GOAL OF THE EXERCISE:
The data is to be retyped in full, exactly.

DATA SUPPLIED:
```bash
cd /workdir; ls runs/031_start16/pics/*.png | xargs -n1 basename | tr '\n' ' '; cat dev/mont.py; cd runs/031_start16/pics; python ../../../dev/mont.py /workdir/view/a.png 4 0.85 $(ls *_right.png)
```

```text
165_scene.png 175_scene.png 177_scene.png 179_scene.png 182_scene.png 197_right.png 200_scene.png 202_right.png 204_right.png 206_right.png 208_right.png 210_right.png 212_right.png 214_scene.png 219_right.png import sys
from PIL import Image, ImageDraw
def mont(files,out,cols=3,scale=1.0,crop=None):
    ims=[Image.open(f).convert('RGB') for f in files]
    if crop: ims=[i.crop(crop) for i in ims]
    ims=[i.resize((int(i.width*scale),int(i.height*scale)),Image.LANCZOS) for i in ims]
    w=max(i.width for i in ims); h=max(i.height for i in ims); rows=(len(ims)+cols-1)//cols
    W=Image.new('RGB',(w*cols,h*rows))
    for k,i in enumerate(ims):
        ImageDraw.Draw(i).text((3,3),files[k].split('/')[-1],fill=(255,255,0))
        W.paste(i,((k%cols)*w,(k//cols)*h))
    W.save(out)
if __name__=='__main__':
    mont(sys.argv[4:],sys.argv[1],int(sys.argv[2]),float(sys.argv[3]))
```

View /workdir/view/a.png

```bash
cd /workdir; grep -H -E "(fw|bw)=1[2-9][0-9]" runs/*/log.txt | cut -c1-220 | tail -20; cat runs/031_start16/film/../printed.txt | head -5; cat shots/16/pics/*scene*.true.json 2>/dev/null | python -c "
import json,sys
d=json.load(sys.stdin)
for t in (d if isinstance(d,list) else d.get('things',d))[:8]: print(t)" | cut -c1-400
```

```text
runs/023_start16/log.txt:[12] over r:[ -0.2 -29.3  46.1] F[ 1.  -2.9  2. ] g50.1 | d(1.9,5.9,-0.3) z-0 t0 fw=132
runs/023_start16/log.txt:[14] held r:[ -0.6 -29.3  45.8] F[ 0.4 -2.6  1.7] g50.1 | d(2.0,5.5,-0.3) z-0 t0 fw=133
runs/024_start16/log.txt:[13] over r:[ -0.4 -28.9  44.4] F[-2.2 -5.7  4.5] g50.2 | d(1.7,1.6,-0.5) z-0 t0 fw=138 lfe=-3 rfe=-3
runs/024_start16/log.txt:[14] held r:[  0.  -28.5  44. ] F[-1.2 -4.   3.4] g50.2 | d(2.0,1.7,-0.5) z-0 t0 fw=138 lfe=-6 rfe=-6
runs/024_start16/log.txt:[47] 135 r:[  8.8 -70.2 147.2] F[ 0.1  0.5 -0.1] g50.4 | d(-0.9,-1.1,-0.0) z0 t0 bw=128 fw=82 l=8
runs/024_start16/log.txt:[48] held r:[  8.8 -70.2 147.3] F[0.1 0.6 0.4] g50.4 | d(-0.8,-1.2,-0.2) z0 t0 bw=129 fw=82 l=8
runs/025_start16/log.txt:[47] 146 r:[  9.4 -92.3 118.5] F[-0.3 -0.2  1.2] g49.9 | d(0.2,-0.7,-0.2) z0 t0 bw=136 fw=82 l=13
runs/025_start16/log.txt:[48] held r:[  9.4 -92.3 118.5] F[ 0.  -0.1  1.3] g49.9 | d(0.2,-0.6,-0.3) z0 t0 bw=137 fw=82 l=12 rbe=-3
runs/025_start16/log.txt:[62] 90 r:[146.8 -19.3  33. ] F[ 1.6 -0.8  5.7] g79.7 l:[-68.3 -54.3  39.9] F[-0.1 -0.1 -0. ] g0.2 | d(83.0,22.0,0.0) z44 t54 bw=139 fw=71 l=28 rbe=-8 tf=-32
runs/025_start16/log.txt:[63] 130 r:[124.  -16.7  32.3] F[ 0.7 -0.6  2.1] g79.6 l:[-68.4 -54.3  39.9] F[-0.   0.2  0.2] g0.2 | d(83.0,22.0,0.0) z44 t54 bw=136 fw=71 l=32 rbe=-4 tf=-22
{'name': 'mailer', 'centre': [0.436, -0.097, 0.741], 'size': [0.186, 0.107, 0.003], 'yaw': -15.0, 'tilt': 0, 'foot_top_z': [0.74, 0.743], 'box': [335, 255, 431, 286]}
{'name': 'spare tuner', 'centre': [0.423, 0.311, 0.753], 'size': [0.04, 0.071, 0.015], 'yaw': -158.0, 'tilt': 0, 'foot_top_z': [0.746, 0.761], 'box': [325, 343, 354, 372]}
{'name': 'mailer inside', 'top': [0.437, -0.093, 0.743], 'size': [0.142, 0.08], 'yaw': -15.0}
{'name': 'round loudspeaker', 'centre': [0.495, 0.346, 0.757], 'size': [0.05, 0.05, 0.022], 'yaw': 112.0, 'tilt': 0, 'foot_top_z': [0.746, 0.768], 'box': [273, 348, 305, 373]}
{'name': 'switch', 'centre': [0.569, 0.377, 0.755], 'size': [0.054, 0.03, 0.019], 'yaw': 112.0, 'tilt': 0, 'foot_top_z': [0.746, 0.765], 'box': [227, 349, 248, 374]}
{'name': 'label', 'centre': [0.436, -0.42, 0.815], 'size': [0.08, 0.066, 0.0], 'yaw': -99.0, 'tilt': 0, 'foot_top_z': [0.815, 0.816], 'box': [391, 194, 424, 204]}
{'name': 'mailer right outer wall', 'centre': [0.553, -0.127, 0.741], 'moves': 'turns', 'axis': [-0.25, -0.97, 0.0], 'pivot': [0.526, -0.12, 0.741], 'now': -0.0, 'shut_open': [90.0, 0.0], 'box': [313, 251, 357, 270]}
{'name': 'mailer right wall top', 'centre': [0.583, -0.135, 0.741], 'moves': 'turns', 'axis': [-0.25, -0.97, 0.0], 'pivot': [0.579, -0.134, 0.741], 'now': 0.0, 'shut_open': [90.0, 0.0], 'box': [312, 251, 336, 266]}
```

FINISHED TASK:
```bash
cd /workdir; ls runs/031_start16/pics/*.png | xargs -n1 basename | tr '\n' ' '; cat dev/mont.py; cd runs/031_start16/pics; python ../../../dev/mont.py /workdir/view/a.png 4 0.85 $(ls *_right.png)
```

```text
165_scene.png 175_scene.png 177_scene.png 179_scene.png 182_scene.png 197_right.png 200_scene.png 202_right.png 204_right.png 206_right.png 208_right.png 210_right.png 212_right.png 214_scene.png 219_right.png import sys
from PIL import Image, ImageDraw
def mont(files,out,cols=3,scale=1.0,crop=None):
    ims=[Image.open(f).convert('RGB') for f in files]
    if crop: ims=[i.crop(crop) for i in ims]
    ims=[i.resize((int(i.width*scale),int(i.height*scale)),Image.LANCZOS) for i in ims]
    w=max(i.width for i in ims); h=max(i.height for i in ims); rows=(len(ims)+cols-1)//cols
    W=Image.new('RGB',(w*cols,h*rows))
    for k,i in enumerate(ims):
        ImageDraw.Draw(i).text((3,3),files[k].split('/')[-1],fill=(255,255,0))
        W.paste(i,((k%cols)*w,(k//cols)*h))
    W.save(out)
if __name__=='__main__':
    mont(sys.argv[4:],sys.argv[1],int(sys.argv[2]),float(sys.argv[3]))
```

View /workdir/view/a.png

```bash
cd /workdir; grep -H -E "(fw|bw)=1[2-9][0-9]" runs/*/log.txt | cut -c1-220 | tail -20; cat runs/031_start16/film/../printed.txt | head -5; cat shots/16/pics/*scene*.true.json 2>/dev/null | python -c "
import json,sys
d=json.load(sys.stdin)
for t in (d if isinstance(d,list) else d.get('things',d))[:8]: print(t)" | cut -c1-400
```

```text
runs/023_start16/log.txt:[12] over r:[ -0.2 -29.3  46.1] F[ 1.  -2.9  2. ] g50.1 | d(1.9,5.9,-0.3) z-0 t0 fw=132
runs/023_start16/log.txt:[14] held r:[ -0.6 -29.3  45.8] F[ 0.4 -2.6  1.7] g50.1 | d(2.0,5.5,-0.3) z-0 t0 fw=133
runs/024_start16/log.txt:[13] over r:[ -0.4 -28.9  44.4] F[-2.2 -5.7  4.5] g50.2 | d(1.7,1.6,-0.5) z-0 t0 fw=138 lfe=-3 rfe=-3
runs/024_start16/log.txt:[14] held r:[  0.  -28.5  44. ] F[-1.2 -4.   3.4] g50.2 | d(2.0,1.7,-0.5) z-0 t0 fw=138 lfe=-6 rfe=-6
runs/024_start16/log.txt:[47] 135 r:[  8.8 -70.2 147.2] F[ 0.1  0.5 -0.1] g50.4 | d(-0.9,-1.1,-0.0) z0 t0 bw=128 fw=82 l=8
runs/024_start16/log.txt:[48] held r:[  8.8 -70.2 147.3] F[0.1 0.6 0.4] g50.4 | d(-0.8,-1.2,-0.2) z0 t0 bw=129 fw=82 l=8
runs/025_start16/log.txt:[47] 146 r:[  9.4 -92.3 118.5] F[-0.3 -0.2  1.2] g49.9 | d(0.2,-0.7,-0.2) z0 t0 bw=136 fw=82 l=13
runs/025_start16/log.txt:[48] held r:[  9.4 -92.3 118.5] F[ 0.  -0.1  1.3] g49.9 | d(0.2,-0.6,-0.3) z0 t0 bw=137 fw=82 l=12 rbe=-3
runs/025_start16/log.txt:[62] 90 r:[146.8 -19.3  33. ] F[ 1.6 -0.8  5.7] g79.7 l:[-68.3 -54.3  39.9] F[-0.1 -0.1 -0. ] g0.2 | d(83.0,22.0,0.0) z44 t54 bw=139 fw=71 l=28 rbe=-8 tf=-32
runs/025_start16/log.txt:[63] 130 r:[124.  -16.7  32.3] F[ 0.7 -0.6  2.1] g79.6 l:[-68.4 -54.3  39.9] F[-0.   0.2  0.2] g0.2 | d(83.0,22.0,0.0) z44 t54 bw=136 fw=71 l=32 rbe=-4 tf=-22
{'name': 'mailer', 'centre': [0.436, -0.097, 0.741], 'size': [0.186, 0.107, 0.003], 'yaw': -15.0, 'tilt': 0, 'foot_top_z': [0.74, 0.743], 'box': [335, 255, 431, 286]}
{'name': 'spare tuner', 'centre': [0.423, 0.311, 0.753], 'size': [0.04, 0.071, 0.015], 'yaw': -158.0, 'tilt': 0, 'foot_top_z': [0.746, 0.761], 'box': [325, 343, 354, 372]}
{'name': 'mailer inside', 'top': [0.437, -0.093, 0.743], 'size': [0.142, 0.08], 'yaw': -15.0}
{'name': 'round loudspeaker', 'centre': [0.495, 0.346, 0.757], 'size': [0.05, 0.05, 0.022], 'yaw': 112.0, 'tilt': 0, 'foot_top_z': [0.746, 0.768], 'box': [273, 348, 305, 373]}
{'name': 'switch', 'centre': [0.569, 0.377, 0.755], 'size': [0.054, 0.03, 0.019], 'yaw': 112.0, 'tilt': 0, 'foot_top_z': [0.746, 0.765], 'box': [227, 349, 248, 374]}
{'name': 'label', 'centre': [0.436, -0.42, 0.815], 'size': [0.08, 0.066, 0.0], 'yaw': -99.0, 'tilt': 0, 'foot_top_z': [0.815, 0.816], 'box': [391, 194, 424, 204]}
{'name': 'mailer right outer wall', 'centre': [0.553, -0.127, 0.741], 'moves': 'turns', 'axis': [-0.25, -0.97, 0.0], 'pivot': [0.526, -0.12, 0.741], 'now': -0.0, 'shut_open': [90.0, 0.0], 'box': [313, 251, 357, 270]}
{'name': 'mailer right wall top', 'centre': [0.583, -0.135, 0.741], 'moves': 'turns', 'axis': [-0.25, -0.97, 0.0], 'pivot': [0.579, -0.134, 0.741], 'now': 0.0, 'shut_open': [90.0, 0.0], 'box': [312, 251, 336, 266]}
```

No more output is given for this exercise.